A horror-show freak for the few minutes he, it, lived.
‘I want to know what’s really going on, Maddy.’
‘I want to know more about this Waldstein fella. Aye, and more about this agency,’ said Liam. ‘And the only way I see it is… we have to keep on doing what we’re doing. Even if we have to move somewhere else and continue doing it there.’
Maddy tapped the table gently with her knuckles. Her attempt at calling their meeting to order. It took a few moments. She would’ve been quicker just telling the pair of them to shut up. But also a touch rude.
‘OK, it’s agreed, then. We relocate and we’ll set things up again.’ She looked at them all. ‘And we will continue keeping this timeline on track while we’re still able to. Because — look — whatever’s really going on, if we’re being played for fools, if we’re being manipulated by Waldstein somehow… or someone else inside his agency or someone outside, the truth is… I know what we’re doing is the right thing. And that’s the only, literally the only, certainty we can grab hold of.’
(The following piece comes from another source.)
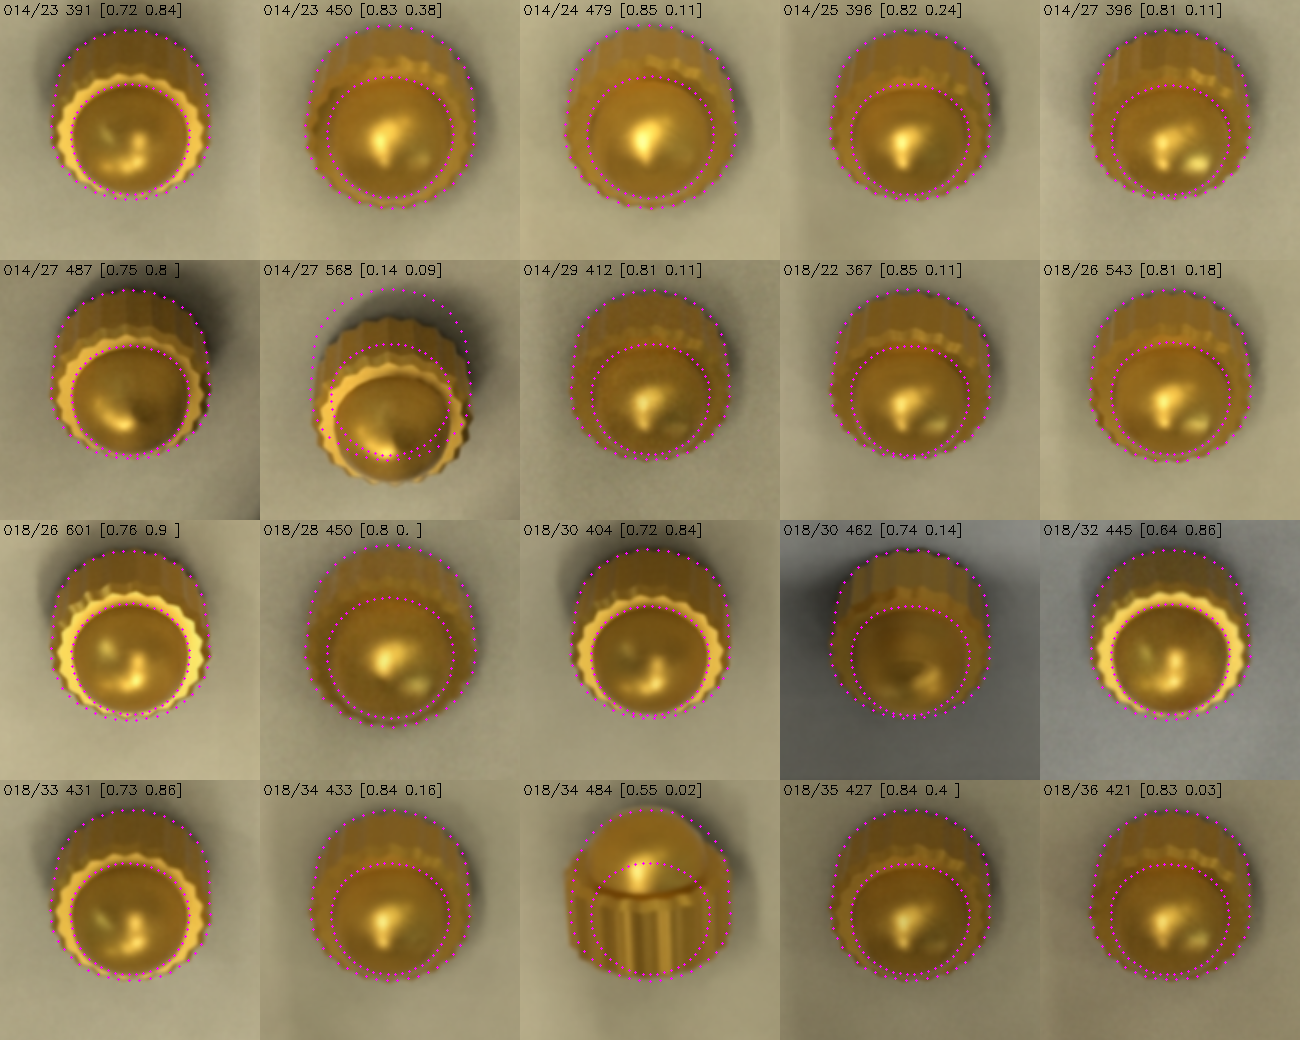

The other two nodded. They’d seen enough alternate timelines to know there could be far worse ways history could play out than the way it was now.
‘For better or worse, right, Foster?’
The old man nodded. ‘For better or worse, history needs to stay on track.’
‘OK… OK, this is what I’m thinking we do.’ Maddy pushed her glasses up the bridge of her nose. ‘We head north to Boston.’
‘Why? What’s so special about Boston?’ asked Foster.
‘It’s my home.’
Liam looked up from his burger. ‘You want to go to your home?’
‘It’s my home turf,’ she said. ‘I grew up there. I know the area. And look, maybe we can get some help. My folks — ’
‘You can’t go to your home, Maddy,’ said Foster.
‘Why not?’
Sal’s eyes widened. ‘Jahulla! You’ll be there already, won’t you? Another you?’
Liam stopped chewing. Dawning realization on his face too. ‘You’d be a little girl! There’d be a little Maddy there!’
‘Nine.’ Maddy nodded. ‘Yes, I’d be nine.’
‘Madelaine,’ said Foster. ‘You cannot visit your family, you cannot visit yourself. Do you understand me? That’s a very dangerous contamination!’
She stared at him silently for a long while before finally, reluctantly nodding. ‘All right. I get it. OK, I won’t visit home. It was just an idea. But listen! I know the area. There are places I know where we could set up. If we’re going to ground, it’s better we head somewhere that someone knows. Right?’
‘Somewhere we can easily tap power?’ said Rashim. ‘We’d need that if you want a viable new place to operate from.’
‘Sure. There’s loads of places we could settle in. There’s industrial parks. We could rent a unit, pretend to be some small business or something.’
Liam nodded, encouraged that she seemed to have already given the move some thought. ‘Seems like a plan, so.’
Sal smiled. ‘A new home. I’d like that.’
Foster seemed less than happy. ‘It’s a danger, Maddy. And a temptation. To be so close to your childhood home.’
‘I won’t go home! OK? I promise! I mean… what’s the alternative? We stick a random pin in a map of America and just hope for the best?’ Her burrito drooled gunk on to her plate with an unappealing splat. ‘Seriously, guys. If anyone else has got a better suggestion… I’m all ears.’
No one, of course, did.
‘Then that’s all I’ve got. Boston. It’s a start. What do you guys say?’
Liam and Sal nodded.
‘Uhh… so does that answer your earlier question?’ asked Rashim.
‘What’s that?’
‘Whether I’m coming along?’ Rashim looked sheepish. ‘Am I in your… what do you call it? Your team?’